4th General Superintendent of Pillar of Fire International
- In office 1984–2000
- Preceded by: Arlene White
- Succeeded by: Robert Barney Dallenbach

Personal details
- Born: November 13, 1919 Zarephath, New Jersey
- Died: August 25, 2003 (aged 83) Westminster, Colorado
- Cause of death: Pancreatic cancer
- Resting place: Belleview Cemetery
- Spouse: Phyllis Ester Hoffman (1921-1985) ​ ​(m. 1948⁠–⁠1985)​
- Parent(s): Gertrude Metlen (1888-1959) Albert L. Wolfram (1877-1962)
- Relatives: Gordon W. Wolfram (1922-1992), brother Orland A. Wolfram, brother Alma White, grandaunt
- Occupation: Religious leader, educator, and administrator

= Donald Justin Wolfram =

American religious leader

Donald Justin Wolfram (November 13, 1919 - August 25, 2003) was the fourth General Superintendent of the Pillar of Fire Church from 1984 to 2000.

==Biography==
He was born November 13, 1919, in the Zarephath section of Franklin Township, Somerset County, New Jersey, to Gertrude Metlen (1888-1959) and Albert Wolfram (1877-1962). Both were missionaries in the Pillar of Fire Church. Gertrude Metlen was the daughter of the former Venora Ella Bridwell (sister of Alma Bridwell White, founder of the Pillar of Fire) and David Evans Metlen of Dillon, Montana. Gertrude had the following siblings: Bruce Joseph Metlen; Genevieve E. Metlen; and Dale E. Metlen. None of her siblings married or had children. Gertrude and Albert had married in 1909. Wolfram had two siblings: Orland A. Wolfram (1912-1987) who died in Guatemala; and Gordon W. Wolfram (1922-1992).
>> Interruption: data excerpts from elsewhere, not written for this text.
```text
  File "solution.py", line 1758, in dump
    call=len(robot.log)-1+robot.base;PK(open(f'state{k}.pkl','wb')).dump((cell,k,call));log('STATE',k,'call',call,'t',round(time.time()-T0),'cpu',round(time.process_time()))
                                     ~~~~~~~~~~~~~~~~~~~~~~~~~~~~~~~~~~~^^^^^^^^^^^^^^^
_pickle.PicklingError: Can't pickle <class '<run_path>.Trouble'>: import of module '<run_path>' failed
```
He was ordained as a minister in 1935 at age 16. He earned his B.S. from Alma White College. He next obtained his M.S. from Columbia University, and his Ph.D. from the University of Denver. He married Phyllis Esther Hoffman (1921-1985) on December 20, 1948, and had the following children: Suzanne Wolfram who married David M. Larue; Phillip J. Wolfram who married Neta L. M.; Charlene L. W. who married Keith R. Maines; Donna J. W. who married Ron R. Reiner; and Lorraine J. Wolfram who married Bruce Lepley. Wolfram taught at the Pillar of Fire high schools and colleges and was the dean of Belleview College in Westminster, Colorado. He was co-pastor of the Pillar of Fire Alma Temple in Denver. He had a radio program on KPOF. He also had several programs on WAWZ in New Jersey and WAKW in Cincinnati.

He served as the 4th General Superintendent of Pillar of Fire International starting in 1984, he stepped down in 2000 from his illness. He died on August 25, 2003, of pancreatic cancer. He was buried in Belleview Cemetery in Westminster, Colorado.